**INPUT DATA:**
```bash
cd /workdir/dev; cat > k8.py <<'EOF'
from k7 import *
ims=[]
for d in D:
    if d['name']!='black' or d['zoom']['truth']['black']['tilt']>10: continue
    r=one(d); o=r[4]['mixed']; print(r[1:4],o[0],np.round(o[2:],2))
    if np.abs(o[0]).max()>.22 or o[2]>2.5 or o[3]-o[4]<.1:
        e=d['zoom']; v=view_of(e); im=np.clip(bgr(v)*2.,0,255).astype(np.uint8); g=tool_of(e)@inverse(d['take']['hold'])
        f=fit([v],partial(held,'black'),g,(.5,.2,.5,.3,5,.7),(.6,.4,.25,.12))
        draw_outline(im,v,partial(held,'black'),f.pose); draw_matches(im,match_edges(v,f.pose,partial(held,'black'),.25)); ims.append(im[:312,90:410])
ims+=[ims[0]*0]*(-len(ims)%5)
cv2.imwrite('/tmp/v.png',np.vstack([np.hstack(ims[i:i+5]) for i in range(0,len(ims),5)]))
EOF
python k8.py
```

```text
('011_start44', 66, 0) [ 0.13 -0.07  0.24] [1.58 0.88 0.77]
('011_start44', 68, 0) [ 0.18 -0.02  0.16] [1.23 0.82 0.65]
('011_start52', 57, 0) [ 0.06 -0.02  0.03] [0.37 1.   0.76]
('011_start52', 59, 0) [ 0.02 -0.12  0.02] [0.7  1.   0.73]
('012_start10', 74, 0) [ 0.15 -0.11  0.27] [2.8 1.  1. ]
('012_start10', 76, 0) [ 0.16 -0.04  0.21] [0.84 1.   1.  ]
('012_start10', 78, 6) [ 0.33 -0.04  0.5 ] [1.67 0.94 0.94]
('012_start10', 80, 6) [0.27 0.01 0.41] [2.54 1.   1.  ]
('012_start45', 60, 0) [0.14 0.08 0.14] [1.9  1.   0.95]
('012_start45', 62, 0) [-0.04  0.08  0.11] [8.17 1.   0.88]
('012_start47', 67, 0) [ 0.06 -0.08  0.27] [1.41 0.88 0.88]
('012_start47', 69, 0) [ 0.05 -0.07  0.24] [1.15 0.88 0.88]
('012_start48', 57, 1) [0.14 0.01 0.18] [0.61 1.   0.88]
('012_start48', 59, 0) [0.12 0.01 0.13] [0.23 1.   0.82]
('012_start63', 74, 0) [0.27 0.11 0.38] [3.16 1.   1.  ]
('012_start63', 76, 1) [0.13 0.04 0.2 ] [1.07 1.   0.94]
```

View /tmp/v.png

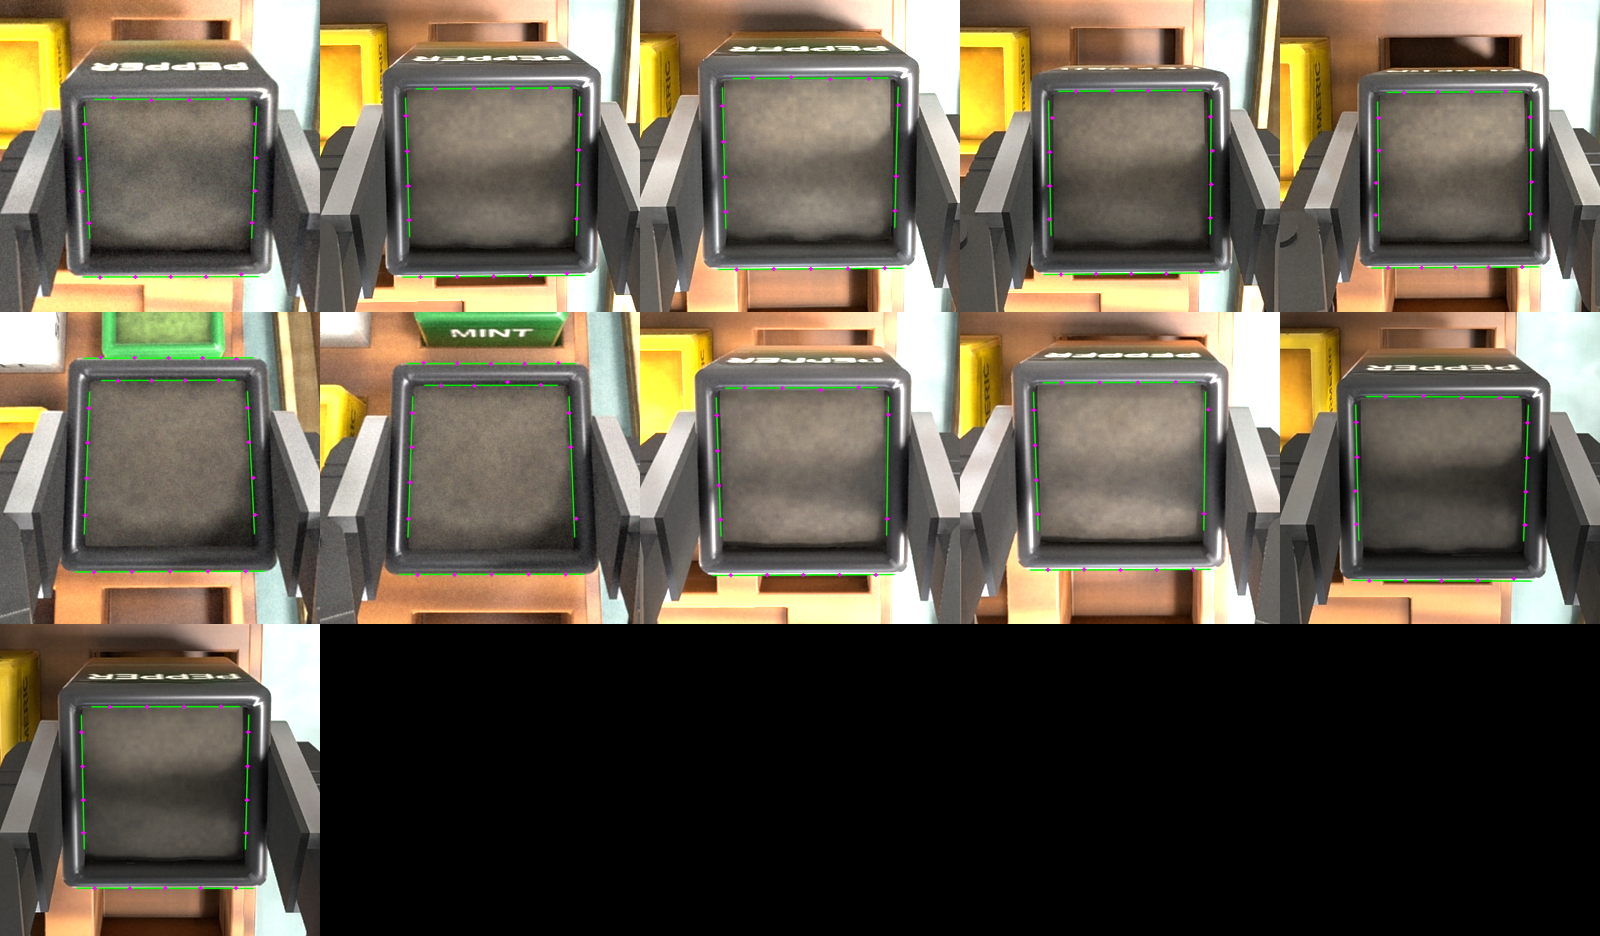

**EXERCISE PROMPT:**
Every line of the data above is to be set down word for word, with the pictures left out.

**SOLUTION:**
```bash
cd /workdir/dev; cat > k8.py <<'EOF'
from k7 import *
ims=[]
for d in D:
    if d['name']!='black' or d['zoom']['truth']['black']['tilt']>10: continue
    r=one(d); o=r[4]['mixed']; print(r[1:4],o[0],np.round(o[2:],2))
    if np.abs(o[0]).max()>.22 or o[2]>2.5 or o[3]-o[4]<.1:
        e=d['zoom']; v=view_of(e); im=np.clip(bgr(v)*2.,0,255).astype(np.uint8); g=tool_of(e)@inverse(d['take']['hold'])
        f=fit([v],partial(held,'black'),g,(.5,.2,.5,.3,5,.7),(.6,.4,.25,.12))
        draw_outline(im,v,partial(held,'black'),f.pose); draw_matches(im,match_edges(v,f.pose,partial(held,'black'),.25)); ims.append(im[:312,90:410])
ims+=[ims[0]*0]*(-len(ims)%5)
cv2.imwrite('/tmp/v.png',np.vstack([np.hstack(ims[i:i+5]) for i in range(0,len(ims),5)]))
EOF
python k8.py
```

```text
('011_start44', 66, 0) [ 0.13 -0.07  0.24] [1.58 0.88 0.77]
('011_start44', 68, 0) [ 0.18 -0.02  0.16] [1.23 0.82 0.65]
('011_start52', 57, 0) [ 0.06 -0.02  0.03] [0.37 1.   0.76]
('011_start52', 59, 0) [ 0.02 -0.12  0.02] [0.7  1.   0.73]
('012_start10', 74, 0) [ 0.15 -0.11  0.27] [2.8 1.  1. ]
('012_start10', 76, 0) [ 0.16 -0.04  0.21] [0.84 1.   1.  ]
('012_start10', 78, 6) [ 0.33 -0.04  0.5 ] [1.67 0.94 0.94]
('012_start10', 80, 6) [0.27 0.01 0.41] [2.54 1.   1.  ]
('012_start45', 60, 0) [0.14 0.08 0.14] [1.9  1.   0.95]
('012_start45', 62, 0) [-0.04  0.08  0.11] [8.17 1.   0.88]
('012_start47', 67, 0) [ 0.06 -0.08  0.27] [1.41 0.88 0.88]
('012_start47', 69, 0) [ 0.05 -0.07  0.24] [1.15 0.88 0.88]
('012_start48', 57, 1) [0.14 0.01 0.18] [0.61 1.   0.88]
('012_start48', 59, 0) [0.12 0.01 0.13] [0.23 1.   0.82]
('012_start63', 74, 0) [0.27 0.11 0.38] [3.16 1.   1.  ]
('012_start63', 76, 1) [0.13 0.04 0.2 ] [1.07 1.   0.94]
```

View /tmp/v.png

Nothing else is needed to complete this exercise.